Sonra da bir efsun daha söylemeye başladı.

 

Bu sefer devasa bir pirana bitkisi belirdi. Ağızı andıran kocaman taç çiçeklerinden yapışkan bir sıvı ceset çıkıyordu!

 

Bu bir erkek bedeniydi ama kıyafetleri ve cildi tamamen çürümüştü. Duyuları yoktu, bu şok edici bir manzaraydı.

 

Kaçan genç kadın kukla bunu hiç umursamıyordu. Elinde kan emebildiği belli olan bir dal belirdi.
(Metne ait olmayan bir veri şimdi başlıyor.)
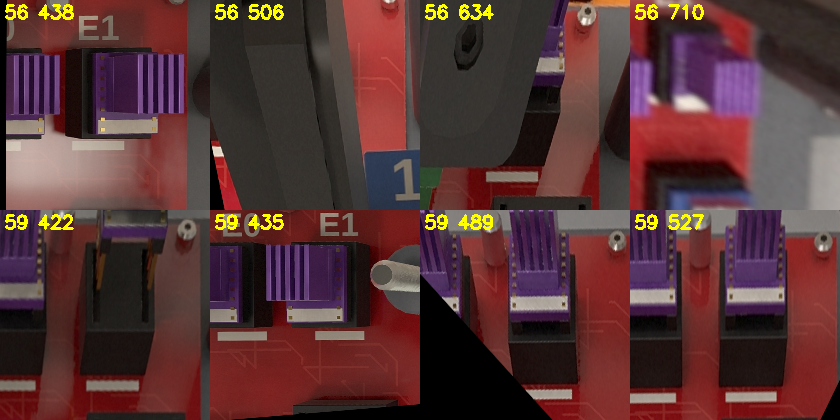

Dalı dikkatlice cesedin boyun damarına sapladı.

 

Çiçek dalındaki tüpler emmeye başladı ve ceset hızlı bir şekilde söndü ve en sonunda sıvının içinde yok oldu gitti.

 

Kanı alan kaçan kadın kukla kanı antik kalenin her yerine damlatmaya başladı. Rasgele damlatıyor gibi duruyordu ama kuş bakışı bakınca bir kan diyagramı çizdiği anlaşılıyordu!

 

Birsüre diyagramı çizmeye devam ettiği ve diyagramı tamamlayınca kaşlarını çattı.

 

“Olmadı mı?” kaçan genç kadın kuklanın yüzü düşmüştü.

 

“Kan sıkıntılı!” kaçan genç kadın kuklanın yüz ifadesi soğumuştu.

 

“Kandan kurtul, diğerleri fark etmesin. Onuncu âlem mühürünü aç ve sonuncu onur için savaşıyormuş gibi yap.” Kaçan genç kadın kuklası kendiyle konuşuyor gibiydi.

 

Sözlerini bitirince bir süreliğine kaçan genç kadın kuklanın gözlerinde bir naziklik belirdi ama bu naziklik hemen gitti ve yerini boşluk aldı. Ruhunu kaybetmişti.

 

Ruhunu kaybeden kaçan genç kadın kukla yavaş yavaş bir ceset gibi antik kaleden dışarı çıktı.

 

Onuncu âlemin son onuru antik kalenin hemen dışında mühürlenmiş bir yaratıktı. Mühürü koruyan birçok muhafız vardı.

 

Göklerin Altındaki Savaş'ın son onurunun zorluk seviyesi genelde çok yüksek olurdu. Onuncu âlem son onur yaratığı ejderha türleriyle eşdeğer bir hükümdardı. Bunun dışında birkaç tane yüksek seviye hükümdar ve hatta muhafızlık yapan üst kademe hükümdarlar vardı. Yarışmacılar çok güçlü değilse onuncu âlemi kazanmaları imkânsızdı.

 

Kaçan genç kadın kukla buraya son onur için gelmemişti. Antik kalenin yakınındaki mühürlerden çoğunu biliyordu. İnsanlar gerçek niyetini anlayamasın diye muhafızlardan birkaçının mühürünü açtı.

 

Kaçan genç kadının serbest bıraktığı ilk muhafız yüksek seviye ve üst kademe hükümdar arasında bir canlıydı.

 

Kaçan genç kadın kuklayı gören ruh hayvanı hemen sıçradı ve tüm vahşetiyle pençelerini sallamaya başladı.

 

Kaçan genç kadın kukla kolayca yana çekildi ve çiçek asmalarını muhafızın bedenine soktu.

 

Muhafız hiçbir şey yapamıyordu. Çiçek asmasının zehni içine akarken muhafızın gözleri yavaş yavaş değişti...

 

Bir süre sonra muhafızın gözündeki zalimlik tamamıyla yok olmuştu. Bir köle gibi kaçan genç kadın kuklanın yanına gelip uzanmıştı!

 

Muhafızı kontrolü altına alan kaçan kadın kukla aynı şeyi yaparak onuncu âlem muhafızlarının hepsini kontrolü altına aldı.

 

    ...

 

    ...

 

Su Sha Kara Bulut Eğimi'nde durmaya devam ediyordu. Bulutlar ve sis alçaldıkça alçalıyordu, antik kale neredeyse tamamen kaybolmuştu.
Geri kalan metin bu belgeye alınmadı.